Feedback on Feedback — Round 2

I ran a feedback survey last month (September 2017). By the time most responses arrived, we’d had 31 sessions in total. Here’s an anonymised analysis. For the free text questions, I’ve tried to identify themes that appear in at least two responses.


7 of them.

What’s one thing you like about the game? Ideally, the thing you like most, or the thing that makes it stand out most from other games you’ve played.

Persistence of the world — “We’ve got to know the areas and the city very well. I like being able to imagine the settings because I know them so well.”

The wide potential for exploration and events — “You almost feel like anything could happen and it would be totally in keeping with the world as is”; “The feeling that there is a vast amount to explore and that possibilities are endless.”

Impact of player actions on the setting  — “… the feel that our actions have subtle impacts on the setting”; “… that what we do does in fact shape events …”

Almost everything in the answers was about the setting or about game events. There was no mention of the game mechanics or of other players directly. This doesn’t mean they’re not contributing, just that they’re not noticeable. WRT other players, it may be that there aren’t many opportunities to for players to e.g. build on each other’s stories or otherwise support each other’s interests, because players-vs-environment is ever-present.

What’s one thing you don’t like about the game — perhaps something that frustrates you, or something that you just find a waste of time.

These were markedly more diverse than the “thing you like” answers. Only two themes were apparent:

Problems with mixed-level parties — “You can sometimes feel like dead weight as a player”

Struggling to survive, and that not always being good  — “the first few sessions [are] a real challenge as you’re often more focussed on surviving than playing your character”; “fear of death”

Other (single-mention issues) —

  • Wizards seem particularly weak at low levels
    • This perhaps isn’t as bad as in many other old-school D&D systems, since they have no weapon or armour restrictions. But with very few direct attack spells in LotFP (something I hadn’t realised until someone actually played one), they don’t contribute much to most combats.
  • Immergleich’s size and the openness of player options can seem overwhelming
    • This is partly by design, but I think I’ve over-egged the pudding. There are something like thirty districts, each of which contains many people, organisations and buildings. And there are dungeons beneath the whole think, bigger in volume than the surface city. There’s also no overall “faction view”, even for me (contrast Scum & Villainy).
  • Downtime actions (at the start of the session) feel like they take a lot of time and tend to focus on only one player at a time.
    • This is a tricky one. I think being able to do downtime actions is a big addition to the “depth” of the game, i.e. of the sense that the characters are real and live in a real place. But I appreciate this problem. I’ll try to keep an eye on the detail we’re getting into, and abstract more aggressively.
      • In extremis, we could ban roleplaying actions and dialogue from downtime actions, and conduct them wholly in the abstract.
  • Combat mechanics (and the way I GM them) are simplistic — “Not a lot to do apart from roll to hit and damage.” I suspect that causes include:
    • Simple combat rules in LotFP, which I have not expanded on
    • Although we’re not using miniatures, I’m holding us fairly tighly to fixed movement rates and take-your-turn timing. Contrast more freeform models like that of Dungeon World
    • Non-spellcasters rarely have good consumables (potions, X-per-day abilities, etc), so they don’t have those resource-management decisions to make
    • I think I use a lot of homogenous enemy groups (e.g. “three rat people”, “six mutant dogs”). This means there’s little choice about who or what to target.

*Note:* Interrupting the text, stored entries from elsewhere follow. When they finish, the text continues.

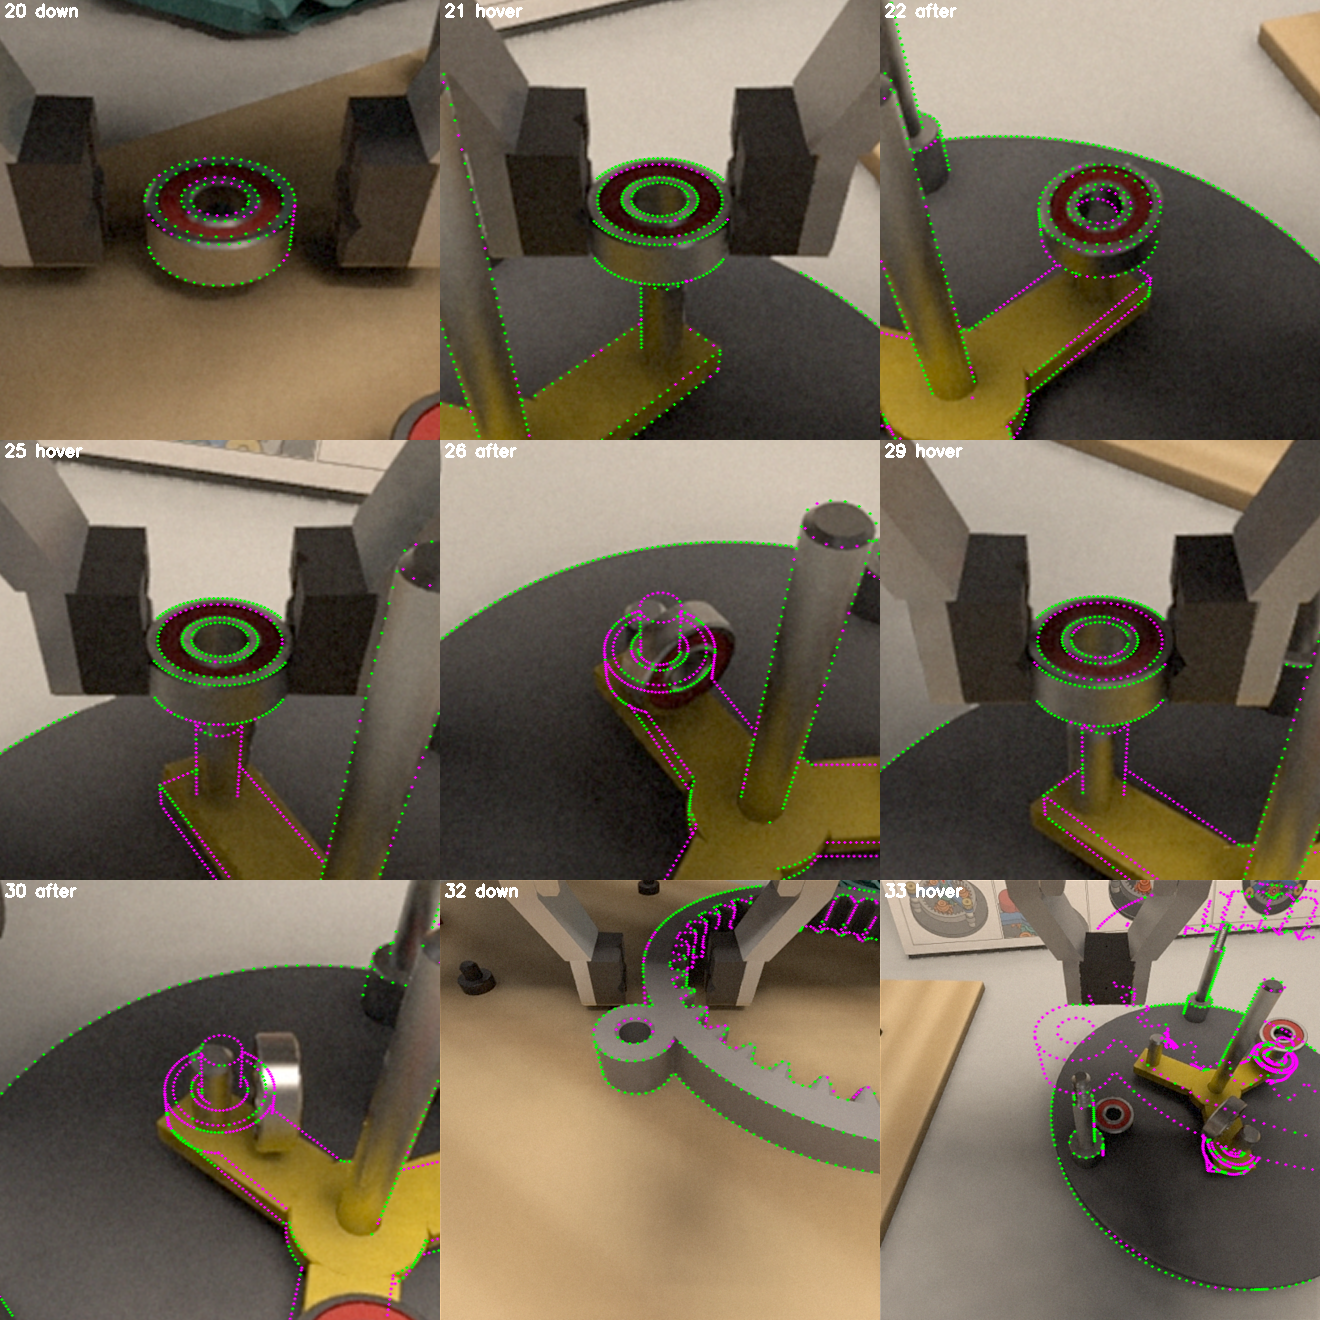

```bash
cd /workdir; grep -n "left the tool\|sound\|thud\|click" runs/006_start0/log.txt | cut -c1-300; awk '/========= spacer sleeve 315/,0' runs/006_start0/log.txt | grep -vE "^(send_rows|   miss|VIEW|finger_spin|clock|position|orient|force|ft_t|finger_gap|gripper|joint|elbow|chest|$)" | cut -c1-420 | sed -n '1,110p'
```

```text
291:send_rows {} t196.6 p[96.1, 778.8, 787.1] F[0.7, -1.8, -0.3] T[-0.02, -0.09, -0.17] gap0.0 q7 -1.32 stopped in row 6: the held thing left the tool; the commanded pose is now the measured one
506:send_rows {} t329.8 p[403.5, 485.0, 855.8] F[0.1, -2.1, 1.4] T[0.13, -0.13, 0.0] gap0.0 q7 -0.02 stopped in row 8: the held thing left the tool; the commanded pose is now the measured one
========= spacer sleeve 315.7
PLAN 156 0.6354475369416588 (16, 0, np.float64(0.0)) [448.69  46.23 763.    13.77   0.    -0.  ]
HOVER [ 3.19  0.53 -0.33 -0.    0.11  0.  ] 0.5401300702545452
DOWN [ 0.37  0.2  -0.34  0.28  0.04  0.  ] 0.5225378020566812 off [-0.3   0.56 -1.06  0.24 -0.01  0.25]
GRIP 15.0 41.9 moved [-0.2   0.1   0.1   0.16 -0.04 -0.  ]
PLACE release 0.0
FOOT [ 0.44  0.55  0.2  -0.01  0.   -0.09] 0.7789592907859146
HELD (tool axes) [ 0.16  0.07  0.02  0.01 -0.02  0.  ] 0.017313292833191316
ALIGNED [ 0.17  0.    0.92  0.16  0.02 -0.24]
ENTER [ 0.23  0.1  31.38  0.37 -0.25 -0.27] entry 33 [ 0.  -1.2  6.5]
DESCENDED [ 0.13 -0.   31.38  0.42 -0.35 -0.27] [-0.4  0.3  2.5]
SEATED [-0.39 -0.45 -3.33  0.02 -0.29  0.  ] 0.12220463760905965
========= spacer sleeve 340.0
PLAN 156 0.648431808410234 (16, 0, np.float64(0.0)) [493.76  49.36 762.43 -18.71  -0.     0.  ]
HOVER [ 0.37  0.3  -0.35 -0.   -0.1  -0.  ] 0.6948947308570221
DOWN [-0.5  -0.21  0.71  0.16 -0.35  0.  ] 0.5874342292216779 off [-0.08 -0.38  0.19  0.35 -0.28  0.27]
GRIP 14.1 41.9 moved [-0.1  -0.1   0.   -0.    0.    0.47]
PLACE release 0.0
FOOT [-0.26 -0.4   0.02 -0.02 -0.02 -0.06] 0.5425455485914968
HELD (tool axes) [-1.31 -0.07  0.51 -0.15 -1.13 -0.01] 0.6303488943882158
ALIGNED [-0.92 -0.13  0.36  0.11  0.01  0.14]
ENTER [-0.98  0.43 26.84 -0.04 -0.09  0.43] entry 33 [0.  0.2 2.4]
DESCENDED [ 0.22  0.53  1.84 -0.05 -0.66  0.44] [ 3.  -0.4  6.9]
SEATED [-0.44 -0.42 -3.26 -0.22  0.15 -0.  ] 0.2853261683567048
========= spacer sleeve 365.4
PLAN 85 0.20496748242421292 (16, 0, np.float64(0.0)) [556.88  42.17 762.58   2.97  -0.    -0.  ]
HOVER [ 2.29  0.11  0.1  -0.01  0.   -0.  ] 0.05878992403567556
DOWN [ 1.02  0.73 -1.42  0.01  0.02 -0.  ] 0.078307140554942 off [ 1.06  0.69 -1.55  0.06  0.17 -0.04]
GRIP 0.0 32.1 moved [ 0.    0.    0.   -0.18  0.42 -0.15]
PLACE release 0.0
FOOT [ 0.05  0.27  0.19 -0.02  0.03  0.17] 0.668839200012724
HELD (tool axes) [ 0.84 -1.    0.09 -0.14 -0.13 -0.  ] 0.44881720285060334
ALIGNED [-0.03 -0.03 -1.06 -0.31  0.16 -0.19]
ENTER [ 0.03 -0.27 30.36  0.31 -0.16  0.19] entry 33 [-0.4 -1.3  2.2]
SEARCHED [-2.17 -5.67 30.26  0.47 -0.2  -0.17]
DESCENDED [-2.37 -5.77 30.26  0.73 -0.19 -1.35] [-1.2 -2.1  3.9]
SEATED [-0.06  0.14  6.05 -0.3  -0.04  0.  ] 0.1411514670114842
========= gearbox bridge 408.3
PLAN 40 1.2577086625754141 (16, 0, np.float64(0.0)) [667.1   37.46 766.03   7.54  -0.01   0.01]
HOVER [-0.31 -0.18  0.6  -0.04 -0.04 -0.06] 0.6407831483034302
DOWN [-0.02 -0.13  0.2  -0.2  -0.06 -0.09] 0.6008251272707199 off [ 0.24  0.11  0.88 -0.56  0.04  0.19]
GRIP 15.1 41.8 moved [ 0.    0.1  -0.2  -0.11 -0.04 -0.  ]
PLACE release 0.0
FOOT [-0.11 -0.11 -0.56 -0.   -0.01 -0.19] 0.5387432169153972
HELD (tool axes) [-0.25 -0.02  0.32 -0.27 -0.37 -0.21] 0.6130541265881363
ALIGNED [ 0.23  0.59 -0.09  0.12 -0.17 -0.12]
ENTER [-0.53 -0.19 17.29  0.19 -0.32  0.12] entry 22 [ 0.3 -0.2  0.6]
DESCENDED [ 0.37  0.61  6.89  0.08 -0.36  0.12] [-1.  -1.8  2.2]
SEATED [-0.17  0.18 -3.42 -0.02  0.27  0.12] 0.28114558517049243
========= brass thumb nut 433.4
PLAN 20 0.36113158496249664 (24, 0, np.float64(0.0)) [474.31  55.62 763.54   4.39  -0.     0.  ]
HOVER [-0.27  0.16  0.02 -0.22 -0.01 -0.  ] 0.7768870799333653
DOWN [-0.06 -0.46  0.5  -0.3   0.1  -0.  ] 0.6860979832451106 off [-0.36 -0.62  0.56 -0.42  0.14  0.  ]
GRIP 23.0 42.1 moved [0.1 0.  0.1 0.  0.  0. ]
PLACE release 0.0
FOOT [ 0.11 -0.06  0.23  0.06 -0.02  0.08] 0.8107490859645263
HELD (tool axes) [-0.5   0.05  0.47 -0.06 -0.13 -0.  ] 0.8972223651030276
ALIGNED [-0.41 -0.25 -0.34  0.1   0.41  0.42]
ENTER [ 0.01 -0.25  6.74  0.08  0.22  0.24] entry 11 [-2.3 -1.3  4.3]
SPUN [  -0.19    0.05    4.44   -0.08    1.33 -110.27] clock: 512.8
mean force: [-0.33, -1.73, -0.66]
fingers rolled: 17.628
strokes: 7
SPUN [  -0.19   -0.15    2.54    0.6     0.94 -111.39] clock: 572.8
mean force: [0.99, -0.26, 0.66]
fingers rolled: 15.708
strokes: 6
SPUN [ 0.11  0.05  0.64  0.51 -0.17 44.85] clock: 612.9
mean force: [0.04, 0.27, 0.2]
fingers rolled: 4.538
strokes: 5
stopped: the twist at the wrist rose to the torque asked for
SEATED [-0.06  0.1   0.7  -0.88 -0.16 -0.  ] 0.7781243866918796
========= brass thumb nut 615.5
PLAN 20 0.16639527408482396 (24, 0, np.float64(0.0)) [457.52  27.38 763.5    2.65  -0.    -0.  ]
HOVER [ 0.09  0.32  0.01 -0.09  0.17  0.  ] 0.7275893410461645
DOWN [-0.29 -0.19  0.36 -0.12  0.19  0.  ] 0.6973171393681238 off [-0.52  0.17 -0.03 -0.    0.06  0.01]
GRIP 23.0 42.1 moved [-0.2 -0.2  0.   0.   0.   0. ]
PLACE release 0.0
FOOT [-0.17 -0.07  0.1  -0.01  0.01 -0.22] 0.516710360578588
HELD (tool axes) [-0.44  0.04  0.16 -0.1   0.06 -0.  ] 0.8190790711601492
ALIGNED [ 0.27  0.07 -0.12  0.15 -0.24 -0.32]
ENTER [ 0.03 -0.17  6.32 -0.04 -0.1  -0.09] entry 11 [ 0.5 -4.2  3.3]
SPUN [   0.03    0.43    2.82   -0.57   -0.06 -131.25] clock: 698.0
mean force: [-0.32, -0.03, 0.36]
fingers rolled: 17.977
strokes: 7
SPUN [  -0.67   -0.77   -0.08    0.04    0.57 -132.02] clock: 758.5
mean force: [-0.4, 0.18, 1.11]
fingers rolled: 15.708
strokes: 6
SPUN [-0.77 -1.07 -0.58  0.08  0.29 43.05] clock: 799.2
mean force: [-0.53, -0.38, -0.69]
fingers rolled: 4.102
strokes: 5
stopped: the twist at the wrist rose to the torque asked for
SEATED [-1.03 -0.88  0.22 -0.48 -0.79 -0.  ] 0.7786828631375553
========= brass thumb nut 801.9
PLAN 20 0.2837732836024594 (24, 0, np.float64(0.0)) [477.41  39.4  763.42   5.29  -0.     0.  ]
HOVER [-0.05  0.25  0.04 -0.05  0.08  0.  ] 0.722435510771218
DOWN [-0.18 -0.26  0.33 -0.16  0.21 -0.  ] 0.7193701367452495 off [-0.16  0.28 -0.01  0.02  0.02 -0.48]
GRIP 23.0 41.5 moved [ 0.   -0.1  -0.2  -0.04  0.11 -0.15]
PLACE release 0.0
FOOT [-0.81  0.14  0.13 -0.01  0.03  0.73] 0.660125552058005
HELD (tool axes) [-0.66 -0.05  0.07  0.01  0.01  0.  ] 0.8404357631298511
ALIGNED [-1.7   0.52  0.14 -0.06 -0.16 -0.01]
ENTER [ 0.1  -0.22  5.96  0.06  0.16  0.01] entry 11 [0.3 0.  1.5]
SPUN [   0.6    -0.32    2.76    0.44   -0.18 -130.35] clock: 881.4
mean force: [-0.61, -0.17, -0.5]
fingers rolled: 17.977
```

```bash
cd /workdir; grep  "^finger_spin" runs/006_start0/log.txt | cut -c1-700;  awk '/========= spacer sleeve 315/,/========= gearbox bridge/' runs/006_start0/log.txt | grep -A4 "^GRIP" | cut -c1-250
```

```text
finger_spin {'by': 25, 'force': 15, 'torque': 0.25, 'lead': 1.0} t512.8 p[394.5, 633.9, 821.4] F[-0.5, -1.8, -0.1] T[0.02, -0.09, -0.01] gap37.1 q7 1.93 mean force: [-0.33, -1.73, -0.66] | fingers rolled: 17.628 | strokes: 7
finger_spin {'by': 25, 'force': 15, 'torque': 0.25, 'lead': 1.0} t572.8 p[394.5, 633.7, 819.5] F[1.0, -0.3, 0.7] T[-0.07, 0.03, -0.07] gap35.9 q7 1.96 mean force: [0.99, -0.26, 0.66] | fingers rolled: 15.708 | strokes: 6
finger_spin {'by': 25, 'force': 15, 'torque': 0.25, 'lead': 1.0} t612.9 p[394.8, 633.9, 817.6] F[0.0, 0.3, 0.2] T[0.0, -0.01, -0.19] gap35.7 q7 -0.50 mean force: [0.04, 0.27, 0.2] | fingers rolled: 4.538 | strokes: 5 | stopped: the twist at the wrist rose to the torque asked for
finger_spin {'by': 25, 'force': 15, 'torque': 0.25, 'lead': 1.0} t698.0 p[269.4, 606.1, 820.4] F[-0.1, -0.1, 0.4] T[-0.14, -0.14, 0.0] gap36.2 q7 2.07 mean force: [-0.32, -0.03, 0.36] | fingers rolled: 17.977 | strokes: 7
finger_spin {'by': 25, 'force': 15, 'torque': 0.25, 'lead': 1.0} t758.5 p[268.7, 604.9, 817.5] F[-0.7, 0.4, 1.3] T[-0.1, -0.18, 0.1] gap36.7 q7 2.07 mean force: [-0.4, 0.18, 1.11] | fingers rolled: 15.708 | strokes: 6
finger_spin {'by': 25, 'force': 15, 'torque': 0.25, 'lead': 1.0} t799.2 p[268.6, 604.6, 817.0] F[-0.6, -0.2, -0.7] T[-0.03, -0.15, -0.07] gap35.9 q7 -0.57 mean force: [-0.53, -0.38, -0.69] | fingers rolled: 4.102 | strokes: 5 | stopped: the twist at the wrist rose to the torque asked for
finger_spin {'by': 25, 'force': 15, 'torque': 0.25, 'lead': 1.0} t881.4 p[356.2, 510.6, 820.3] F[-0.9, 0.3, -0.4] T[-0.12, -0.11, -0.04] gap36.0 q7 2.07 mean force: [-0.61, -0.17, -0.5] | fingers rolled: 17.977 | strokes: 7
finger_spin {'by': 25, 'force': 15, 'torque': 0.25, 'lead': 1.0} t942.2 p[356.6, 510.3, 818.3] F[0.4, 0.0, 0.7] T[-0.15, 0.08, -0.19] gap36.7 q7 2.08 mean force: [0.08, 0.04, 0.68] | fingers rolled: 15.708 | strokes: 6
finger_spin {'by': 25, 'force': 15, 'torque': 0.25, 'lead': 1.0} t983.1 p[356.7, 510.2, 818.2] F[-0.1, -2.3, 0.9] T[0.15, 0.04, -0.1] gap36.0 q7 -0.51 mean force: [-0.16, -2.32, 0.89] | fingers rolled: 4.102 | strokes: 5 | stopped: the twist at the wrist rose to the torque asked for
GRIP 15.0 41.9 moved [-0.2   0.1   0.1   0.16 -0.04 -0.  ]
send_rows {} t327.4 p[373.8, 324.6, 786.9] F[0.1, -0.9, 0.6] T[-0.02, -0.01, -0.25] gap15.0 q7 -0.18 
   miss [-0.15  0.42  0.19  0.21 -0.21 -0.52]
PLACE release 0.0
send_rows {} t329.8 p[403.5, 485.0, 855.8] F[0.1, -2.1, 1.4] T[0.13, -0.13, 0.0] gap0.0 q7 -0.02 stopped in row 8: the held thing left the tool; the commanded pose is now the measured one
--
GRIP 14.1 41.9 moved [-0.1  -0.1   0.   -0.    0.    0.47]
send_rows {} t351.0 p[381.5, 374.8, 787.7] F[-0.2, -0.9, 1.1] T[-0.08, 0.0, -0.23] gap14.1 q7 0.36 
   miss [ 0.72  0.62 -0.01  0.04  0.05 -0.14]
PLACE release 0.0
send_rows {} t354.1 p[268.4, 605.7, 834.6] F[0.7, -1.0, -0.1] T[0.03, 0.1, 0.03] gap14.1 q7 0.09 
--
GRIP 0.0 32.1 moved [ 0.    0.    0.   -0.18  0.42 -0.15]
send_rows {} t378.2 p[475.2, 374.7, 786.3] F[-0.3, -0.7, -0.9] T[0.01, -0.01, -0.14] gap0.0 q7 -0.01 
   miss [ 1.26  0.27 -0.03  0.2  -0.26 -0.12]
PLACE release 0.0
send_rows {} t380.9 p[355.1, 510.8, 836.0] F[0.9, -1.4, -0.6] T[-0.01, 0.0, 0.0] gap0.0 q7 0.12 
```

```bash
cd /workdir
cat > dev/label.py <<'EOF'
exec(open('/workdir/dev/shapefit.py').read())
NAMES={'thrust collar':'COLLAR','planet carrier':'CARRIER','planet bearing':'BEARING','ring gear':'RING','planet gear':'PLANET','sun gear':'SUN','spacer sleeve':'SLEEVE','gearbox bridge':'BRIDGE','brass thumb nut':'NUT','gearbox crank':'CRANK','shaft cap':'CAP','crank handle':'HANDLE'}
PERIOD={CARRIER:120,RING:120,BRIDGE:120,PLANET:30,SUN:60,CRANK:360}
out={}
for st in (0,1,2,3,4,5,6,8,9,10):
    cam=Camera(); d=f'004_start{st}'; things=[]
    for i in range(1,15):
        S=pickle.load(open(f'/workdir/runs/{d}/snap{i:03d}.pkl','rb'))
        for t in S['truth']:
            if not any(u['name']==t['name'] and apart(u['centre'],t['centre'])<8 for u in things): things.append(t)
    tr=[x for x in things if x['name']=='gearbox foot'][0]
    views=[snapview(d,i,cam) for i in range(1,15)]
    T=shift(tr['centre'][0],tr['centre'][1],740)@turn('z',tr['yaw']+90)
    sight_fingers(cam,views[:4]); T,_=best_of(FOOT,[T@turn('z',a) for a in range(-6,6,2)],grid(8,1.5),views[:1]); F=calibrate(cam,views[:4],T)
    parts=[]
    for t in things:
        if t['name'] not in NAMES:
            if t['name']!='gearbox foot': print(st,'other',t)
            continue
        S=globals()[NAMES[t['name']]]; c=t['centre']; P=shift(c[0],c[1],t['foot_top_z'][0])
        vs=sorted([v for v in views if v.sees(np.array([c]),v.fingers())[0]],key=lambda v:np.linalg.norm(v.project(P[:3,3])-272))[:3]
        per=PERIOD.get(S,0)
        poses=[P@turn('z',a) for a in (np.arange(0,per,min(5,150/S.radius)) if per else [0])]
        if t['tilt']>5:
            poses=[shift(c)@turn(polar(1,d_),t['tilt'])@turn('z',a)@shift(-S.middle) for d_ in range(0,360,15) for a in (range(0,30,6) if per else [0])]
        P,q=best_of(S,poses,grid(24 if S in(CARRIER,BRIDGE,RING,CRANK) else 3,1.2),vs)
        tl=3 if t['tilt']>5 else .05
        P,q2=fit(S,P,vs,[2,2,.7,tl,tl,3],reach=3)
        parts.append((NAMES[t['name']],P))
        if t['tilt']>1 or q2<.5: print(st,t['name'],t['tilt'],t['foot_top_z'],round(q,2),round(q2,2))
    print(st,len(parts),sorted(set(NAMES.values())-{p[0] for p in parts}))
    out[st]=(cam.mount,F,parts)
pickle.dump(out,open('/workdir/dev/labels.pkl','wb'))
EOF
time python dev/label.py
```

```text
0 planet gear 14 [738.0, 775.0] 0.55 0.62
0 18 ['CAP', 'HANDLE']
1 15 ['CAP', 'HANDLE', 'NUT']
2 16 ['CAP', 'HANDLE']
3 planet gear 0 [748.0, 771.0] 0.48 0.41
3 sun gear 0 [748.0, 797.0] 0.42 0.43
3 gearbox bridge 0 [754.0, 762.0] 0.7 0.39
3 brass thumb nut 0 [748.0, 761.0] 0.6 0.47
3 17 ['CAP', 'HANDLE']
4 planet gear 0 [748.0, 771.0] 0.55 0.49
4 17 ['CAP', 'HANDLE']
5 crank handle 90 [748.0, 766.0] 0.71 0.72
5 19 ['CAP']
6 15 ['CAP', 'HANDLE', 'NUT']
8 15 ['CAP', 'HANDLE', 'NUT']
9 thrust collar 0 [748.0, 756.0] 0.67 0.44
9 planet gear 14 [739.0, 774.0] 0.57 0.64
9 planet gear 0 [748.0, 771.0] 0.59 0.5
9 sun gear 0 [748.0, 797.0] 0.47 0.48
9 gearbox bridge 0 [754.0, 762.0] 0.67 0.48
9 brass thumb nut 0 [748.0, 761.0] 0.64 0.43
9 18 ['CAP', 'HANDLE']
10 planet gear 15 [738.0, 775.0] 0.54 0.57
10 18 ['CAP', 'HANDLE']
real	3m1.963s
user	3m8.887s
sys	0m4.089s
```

Is there something that you feel is specifically _missing_?

4 of 7 answered this optional question, with 3 of those saying specifically “No” i.e. nothing feels like it’s missing.

There was one request for some skill options (like the Thief has) for other classes. This is certainly possible, although the powers they give would need to be weighed up carefully. The Thief gets skills largely because they have little else.

What do you think of the soundtrack?

I made this, and the others below, using the Google Sheets histogram tool. It insists that the x-axis be weird. For clarity, the below has one vote at “3” and two votes at “5”. There are no votes at 5.5 or any other silly number.


People broadly dig the Immergleich Sound.

How able to do you feel to judge the challenge of jobs from the job list?


The ideal for this would be everyone at 4 — it’s good for players to have some confidence, but never be quite sure. That way they can (learn to) make generally sensible decisions and yet still have to re-evaluate on the fly sometimes.

How exciting do you find the fights?


That’s ok, but there’s room for improvement — I’d like to see everyone at 4 and 5.

How do you feel about sessions that are mostly above ground versus sessions that are mostly underground (or similar)?


The ideal for this is all players on one number, preferably in the middle (since Immergleich is very much “a city on a rock wormed with tunnels”). This result suggests things are viable as-is.

How many players (not counting the GM) feels best to you?


So 3 players is preferred. This supports my decision to cap each session at 4.

Is there anything else you want to add?

No new themes, but all of these were very positive. People like Immergleich. It makes them feel good on the inside.